Kansas City church focuses on places where love has left

Ben Greene

Pastor & writer

  • Church planting & multiplication

Neighbors can be challenging to love. Dogs from across the street poop in your yard. The loud music at night. The heavy walker upstairs.

Greg and Kate McKinney, who co-pastor a new Converge MidAmerica church, wouldn’t mind such challenges in loving their neighbors. Demonic forces frequently mess with the Kansas City couple when they try to obey Christ’s teaching.

While preaching on loving neighbors at an Arkansas church, Greg McKinney said, “You cannot love that which you are against or that which you are above.”

Several hours later came the enemy’s attack: A neighbor of the McKinneys broke into their home.

At 4 a.m., Greg and his wife, Kate, suddenly woke up. One of their very own neighbors was breaking in, seeking to steal.

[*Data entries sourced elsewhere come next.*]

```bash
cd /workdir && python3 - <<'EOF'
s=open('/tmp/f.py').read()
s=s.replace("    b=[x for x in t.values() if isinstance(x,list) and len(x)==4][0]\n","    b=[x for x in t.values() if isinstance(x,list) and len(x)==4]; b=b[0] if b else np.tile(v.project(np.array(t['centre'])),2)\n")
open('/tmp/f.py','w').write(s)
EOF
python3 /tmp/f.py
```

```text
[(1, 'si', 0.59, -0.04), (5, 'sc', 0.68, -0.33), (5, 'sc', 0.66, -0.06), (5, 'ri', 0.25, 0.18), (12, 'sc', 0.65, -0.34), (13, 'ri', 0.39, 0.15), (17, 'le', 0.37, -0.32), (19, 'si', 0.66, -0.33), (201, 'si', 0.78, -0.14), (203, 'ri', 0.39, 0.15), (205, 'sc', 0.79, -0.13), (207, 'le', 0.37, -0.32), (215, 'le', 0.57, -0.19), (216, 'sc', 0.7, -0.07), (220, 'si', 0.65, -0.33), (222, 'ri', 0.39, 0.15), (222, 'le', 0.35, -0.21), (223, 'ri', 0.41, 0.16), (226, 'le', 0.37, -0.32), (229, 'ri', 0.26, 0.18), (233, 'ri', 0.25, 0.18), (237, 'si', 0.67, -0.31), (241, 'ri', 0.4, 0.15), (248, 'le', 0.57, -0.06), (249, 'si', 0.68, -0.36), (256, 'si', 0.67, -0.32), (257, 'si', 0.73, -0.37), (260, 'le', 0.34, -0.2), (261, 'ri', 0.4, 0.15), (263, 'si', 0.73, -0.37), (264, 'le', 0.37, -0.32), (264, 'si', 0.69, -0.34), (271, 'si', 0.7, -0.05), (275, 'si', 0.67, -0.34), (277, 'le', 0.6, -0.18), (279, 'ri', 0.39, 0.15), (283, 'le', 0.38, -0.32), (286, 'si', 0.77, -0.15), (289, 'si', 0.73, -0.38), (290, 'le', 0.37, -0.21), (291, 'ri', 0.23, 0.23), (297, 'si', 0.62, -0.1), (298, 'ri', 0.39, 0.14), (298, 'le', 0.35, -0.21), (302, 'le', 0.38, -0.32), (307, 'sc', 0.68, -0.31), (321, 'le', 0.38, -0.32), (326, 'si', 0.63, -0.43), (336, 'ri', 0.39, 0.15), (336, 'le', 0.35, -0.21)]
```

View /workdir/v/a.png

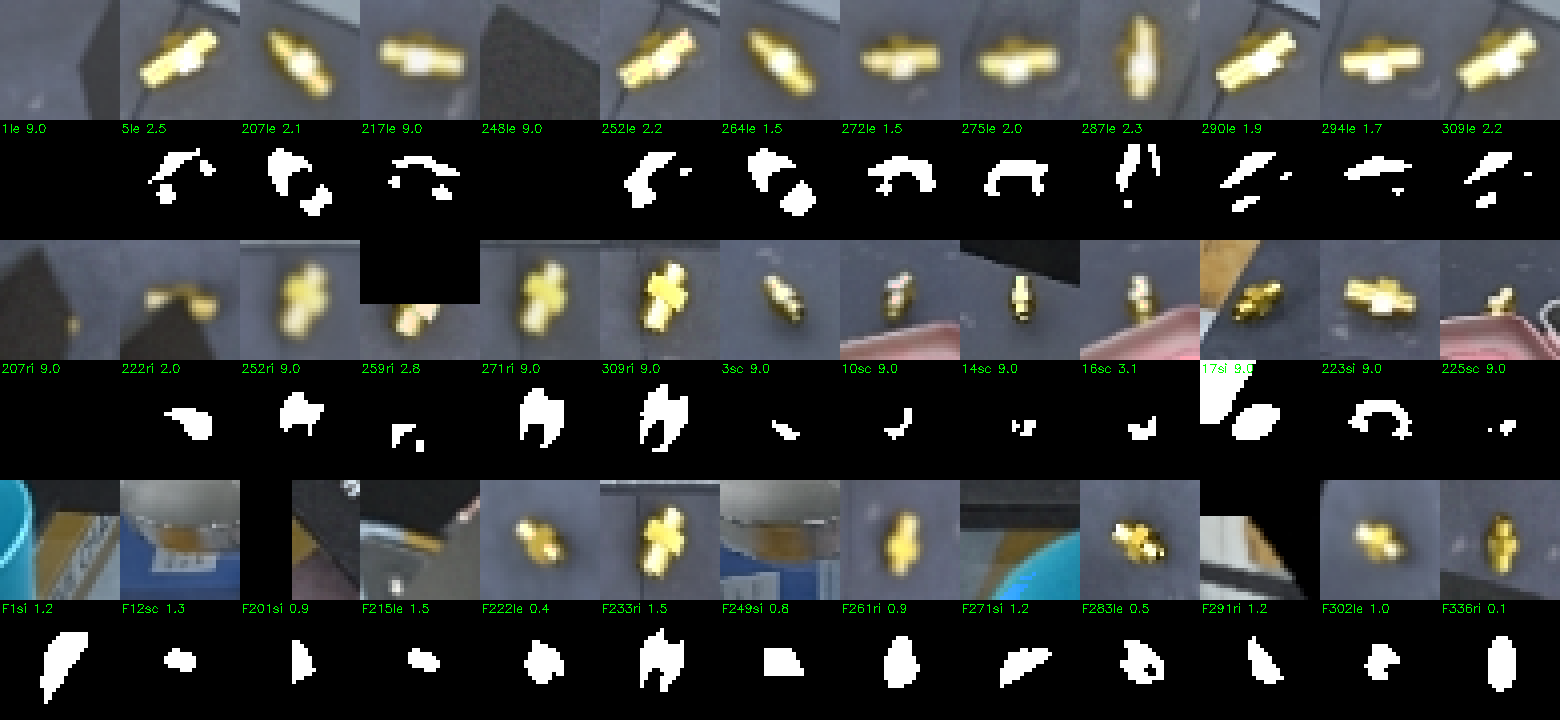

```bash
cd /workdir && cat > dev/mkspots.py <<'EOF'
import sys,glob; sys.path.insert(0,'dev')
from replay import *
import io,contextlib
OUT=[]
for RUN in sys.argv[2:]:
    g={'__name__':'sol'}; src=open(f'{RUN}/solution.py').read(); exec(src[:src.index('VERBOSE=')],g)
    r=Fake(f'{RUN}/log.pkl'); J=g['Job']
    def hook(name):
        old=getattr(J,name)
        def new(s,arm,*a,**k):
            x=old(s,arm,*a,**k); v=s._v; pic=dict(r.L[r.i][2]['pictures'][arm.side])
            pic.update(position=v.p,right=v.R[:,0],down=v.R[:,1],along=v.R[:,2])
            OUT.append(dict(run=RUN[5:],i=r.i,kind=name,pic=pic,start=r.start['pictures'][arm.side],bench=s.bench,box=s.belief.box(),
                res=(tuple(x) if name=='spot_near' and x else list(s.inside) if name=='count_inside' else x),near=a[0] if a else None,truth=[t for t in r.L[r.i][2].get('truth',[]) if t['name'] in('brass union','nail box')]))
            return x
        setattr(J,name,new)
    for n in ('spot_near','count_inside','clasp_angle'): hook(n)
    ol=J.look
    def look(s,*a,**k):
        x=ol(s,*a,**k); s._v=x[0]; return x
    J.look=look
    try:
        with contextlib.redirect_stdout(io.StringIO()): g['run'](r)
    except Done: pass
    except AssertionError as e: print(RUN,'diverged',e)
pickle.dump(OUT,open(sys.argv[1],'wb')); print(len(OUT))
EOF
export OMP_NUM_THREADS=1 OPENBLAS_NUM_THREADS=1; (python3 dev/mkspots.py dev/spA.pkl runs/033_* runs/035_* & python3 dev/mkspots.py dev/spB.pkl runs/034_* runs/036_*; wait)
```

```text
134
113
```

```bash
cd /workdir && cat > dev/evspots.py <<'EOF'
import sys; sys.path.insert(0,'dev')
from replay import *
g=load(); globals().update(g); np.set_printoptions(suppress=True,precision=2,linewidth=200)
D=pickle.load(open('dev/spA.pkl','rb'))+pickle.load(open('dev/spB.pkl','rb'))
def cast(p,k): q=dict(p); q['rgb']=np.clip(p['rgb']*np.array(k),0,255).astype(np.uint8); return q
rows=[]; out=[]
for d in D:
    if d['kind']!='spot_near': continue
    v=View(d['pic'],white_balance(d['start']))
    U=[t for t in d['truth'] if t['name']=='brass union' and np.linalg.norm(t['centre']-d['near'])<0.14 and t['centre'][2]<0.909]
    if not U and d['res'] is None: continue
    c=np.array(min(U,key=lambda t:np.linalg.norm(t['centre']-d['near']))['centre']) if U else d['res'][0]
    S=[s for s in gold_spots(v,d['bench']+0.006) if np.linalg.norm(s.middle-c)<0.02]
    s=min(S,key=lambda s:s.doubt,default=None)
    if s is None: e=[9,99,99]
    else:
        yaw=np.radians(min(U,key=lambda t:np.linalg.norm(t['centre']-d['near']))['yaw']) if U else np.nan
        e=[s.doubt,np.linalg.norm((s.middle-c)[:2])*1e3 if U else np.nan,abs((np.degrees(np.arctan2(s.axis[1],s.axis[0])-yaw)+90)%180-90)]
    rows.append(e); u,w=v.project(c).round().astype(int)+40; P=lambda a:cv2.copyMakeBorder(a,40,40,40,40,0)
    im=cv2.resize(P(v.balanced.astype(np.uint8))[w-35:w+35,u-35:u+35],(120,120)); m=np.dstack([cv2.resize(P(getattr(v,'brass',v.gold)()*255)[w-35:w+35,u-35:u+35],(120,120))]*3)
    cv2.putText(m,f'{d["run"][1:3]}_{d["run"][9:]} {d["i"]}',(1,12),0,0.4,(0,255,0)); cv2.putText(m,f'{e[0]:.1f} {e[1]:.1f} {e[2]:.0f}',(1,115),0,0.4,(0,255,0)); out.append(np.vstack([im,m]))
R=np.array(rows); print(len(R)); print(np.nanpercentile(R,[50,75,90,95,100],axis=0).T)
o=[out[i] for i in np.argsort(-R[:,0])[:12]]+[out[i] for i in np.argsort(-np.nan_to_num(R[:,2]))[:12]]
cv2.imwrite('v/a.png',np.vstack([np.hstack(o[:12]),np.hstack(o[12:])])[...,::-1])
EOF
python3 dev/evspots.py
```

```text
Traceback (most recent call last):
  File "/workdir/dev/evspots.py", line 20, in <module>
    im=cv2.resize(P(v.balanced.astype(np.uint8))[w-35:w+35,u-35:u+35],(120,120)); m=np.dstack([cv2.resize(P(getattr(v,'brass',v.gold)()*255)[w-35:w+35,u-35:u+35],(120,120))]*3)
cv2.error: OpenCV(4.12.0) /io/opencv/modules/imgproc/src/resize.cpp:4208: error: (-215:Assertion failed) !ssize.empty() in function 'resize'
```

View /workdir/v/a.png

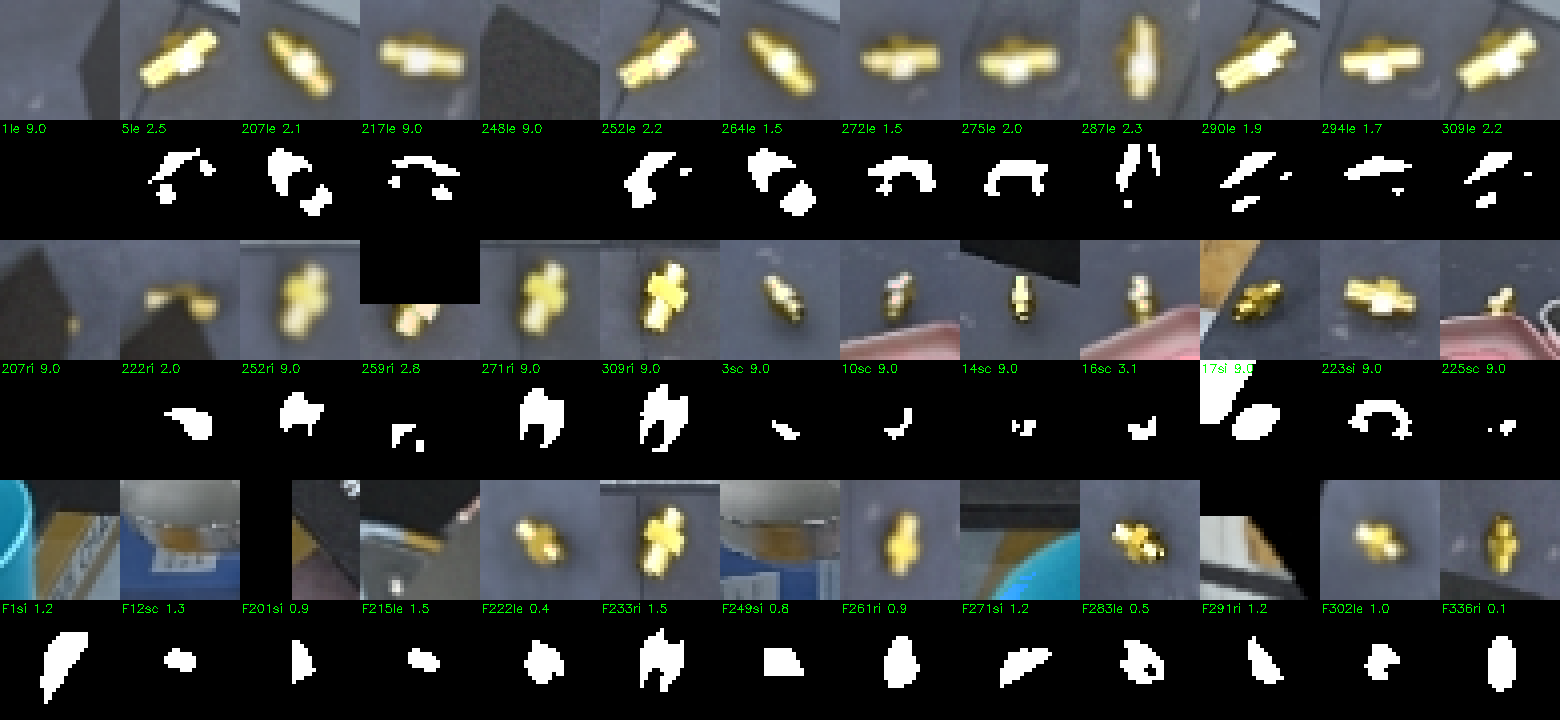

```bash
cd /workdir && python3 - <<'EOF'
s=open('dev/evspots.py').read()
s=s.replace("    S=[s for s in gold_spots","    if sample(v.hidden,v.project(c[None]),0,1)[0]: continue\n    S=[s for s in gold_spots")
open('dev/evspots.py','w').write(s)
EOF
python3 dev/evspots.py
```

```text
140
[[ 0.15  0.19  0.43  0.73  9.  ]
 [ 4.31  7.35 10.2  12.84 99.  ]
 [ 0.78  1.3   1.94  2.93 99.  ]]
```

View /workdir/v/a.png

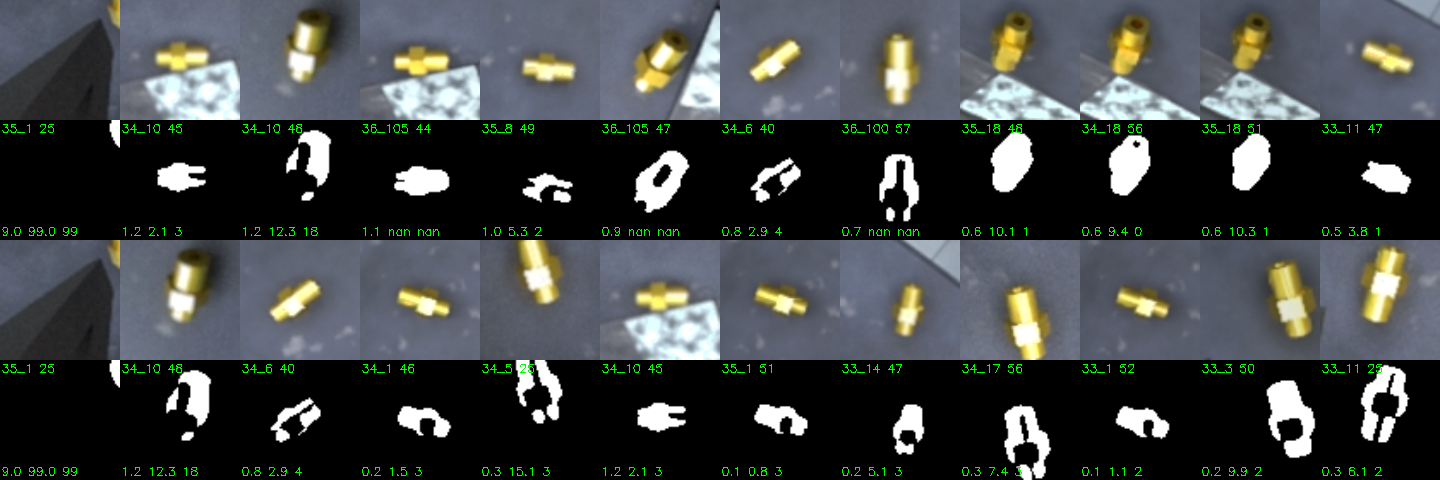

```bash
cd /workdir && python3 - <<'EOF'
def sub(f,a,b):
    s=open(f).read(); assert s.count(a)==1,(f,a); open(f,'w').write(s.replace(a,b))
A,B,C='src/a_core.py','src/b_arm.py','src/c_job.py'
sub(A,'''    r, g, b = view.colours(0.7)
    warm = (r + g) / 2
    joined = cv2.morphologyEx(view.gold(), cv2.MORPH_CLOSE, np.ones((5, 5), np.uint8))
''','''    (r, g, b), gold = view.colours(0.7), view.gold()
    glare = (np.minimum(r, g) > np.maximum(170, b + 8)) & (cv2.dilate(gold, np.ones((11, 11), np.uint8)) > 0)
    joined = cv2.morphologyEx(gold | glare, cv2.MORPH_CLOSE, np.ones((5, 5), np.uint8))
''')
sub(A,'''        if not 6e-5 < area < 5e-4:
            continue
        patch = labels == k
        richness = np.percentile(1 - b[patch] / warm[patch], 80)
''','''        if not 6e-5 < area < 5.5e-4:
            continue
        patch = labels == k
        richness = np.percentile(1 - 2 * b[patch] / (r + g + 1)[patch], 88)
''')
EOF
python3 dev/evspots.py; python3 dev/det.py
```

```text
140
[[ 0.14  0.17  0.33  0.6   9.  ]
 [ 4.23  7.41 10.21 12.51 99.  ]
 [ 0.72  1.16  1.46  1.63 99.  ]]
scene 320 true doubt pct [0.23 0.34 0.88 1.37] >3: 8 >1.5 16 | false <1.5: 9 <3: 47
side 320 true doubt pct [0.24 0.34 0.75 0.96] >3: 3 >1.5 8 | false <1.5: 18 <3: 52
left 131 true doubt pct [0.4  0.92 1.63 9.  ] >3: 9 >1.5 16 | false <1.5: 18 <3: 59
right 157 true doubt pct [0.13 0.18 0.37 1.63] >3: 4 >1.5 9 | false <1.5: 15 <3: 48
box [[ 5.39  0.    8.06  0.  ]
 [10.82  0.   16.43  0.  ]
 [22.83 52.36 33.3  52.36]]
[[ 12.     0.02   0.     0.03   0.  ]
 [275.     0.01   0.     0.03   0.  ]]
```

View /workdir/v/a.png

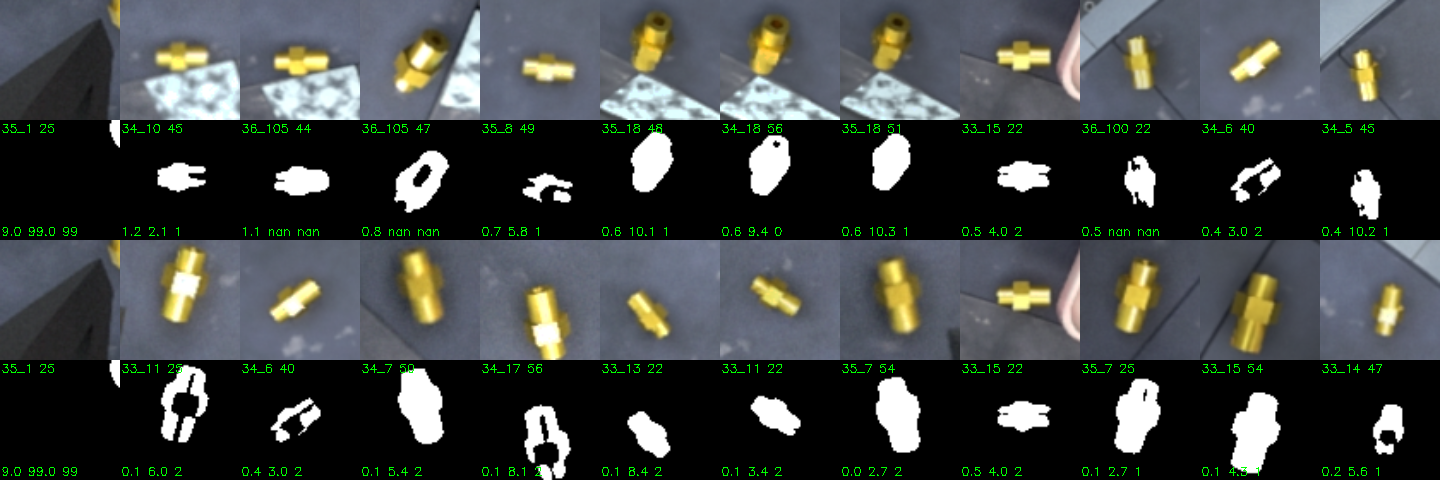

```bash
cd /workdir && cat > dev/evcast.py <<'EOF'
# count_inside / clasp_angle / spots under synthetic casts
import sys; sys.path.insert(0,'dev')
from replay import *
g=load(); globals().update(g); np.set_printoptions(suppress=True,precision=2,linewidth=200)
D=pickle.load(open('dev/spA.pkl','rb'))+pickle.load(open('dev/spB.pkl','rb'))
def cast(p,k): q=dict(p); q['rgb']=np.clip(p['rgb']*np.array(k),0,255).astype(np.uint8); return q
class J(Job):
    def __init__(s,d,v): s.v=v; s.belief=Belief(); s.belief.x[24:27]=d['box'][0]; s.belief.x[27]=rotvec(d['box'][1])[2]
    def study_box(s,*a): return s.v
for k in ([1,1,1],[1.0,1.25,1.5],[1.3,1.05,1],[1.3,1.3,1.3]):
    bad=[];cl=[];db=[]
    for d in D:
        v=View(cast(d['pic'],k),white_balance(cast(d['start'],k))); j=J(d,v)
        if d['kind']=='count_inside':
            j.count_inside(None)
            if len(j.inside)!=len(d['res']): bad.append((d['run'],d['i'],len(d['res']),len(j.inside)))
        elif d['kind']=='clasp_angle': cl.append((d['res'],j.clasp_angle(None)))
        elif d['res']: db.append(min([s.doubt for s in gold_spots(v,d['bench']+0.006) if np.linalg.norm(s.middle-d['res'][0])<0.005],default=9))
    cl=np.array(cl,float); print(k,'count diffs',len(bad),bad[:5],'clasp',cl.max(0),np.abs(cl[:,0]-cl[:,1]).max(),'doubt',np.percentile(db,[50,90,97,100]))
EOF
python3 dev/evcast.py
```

Greg, who’s never punched anyone in his entire life, has an uncle who teaches mixed martial arts. Although Greg never trained, he picked up different headlocks, chokeholds, arm bars and such.

Confronting the neighbor, McKinney wrestled the man down. But the neighbor broke free and tried to escape.

During the madness, the neighbor crashed through a window. Unlike TV fight scenes, real windows don’t break in a shower of shattered fragments. Instead, large triangles of sharp glass gravely wounded the man.

Within seconds, McKinney grabbed the man in a chokehold, the glass also cutting the pastor up as the two fought and struggled.

When the melee ended and police arrived, an ambulance transported Greg to the hospital. He needed several staples on his chest to close the severe cuts.

Kate and Greg spent lots of time with their children in the following weeks. The family committed to calling out lies and praying against spirits of doubt, fear and worry.

“We had to learn very practically to have the Spirit of God invade our house,” he said.

After their home was invaded, McKinney said he received meal after meal after meal from the church where he worked.

The McKinneys met the arrested man’s family. They still wanted to love those neighbors. But Greg said the family received little support, not a lot of calls and not a lot of love.

We’re going to love our neighbors

In June 2019, the McKinneys moved to Kansas City, Missouri, to live in the Troost Avenue community. When Martin Luther King Jr. was assassinated in 1968, Troost burned. Many of the community’s buildings still aren’t reopened or cleaned up.

Three months after Greg, Kate and their four children moved in, someone fired 21 gunshots in a neighbor’s home. Some of those bullets took a life.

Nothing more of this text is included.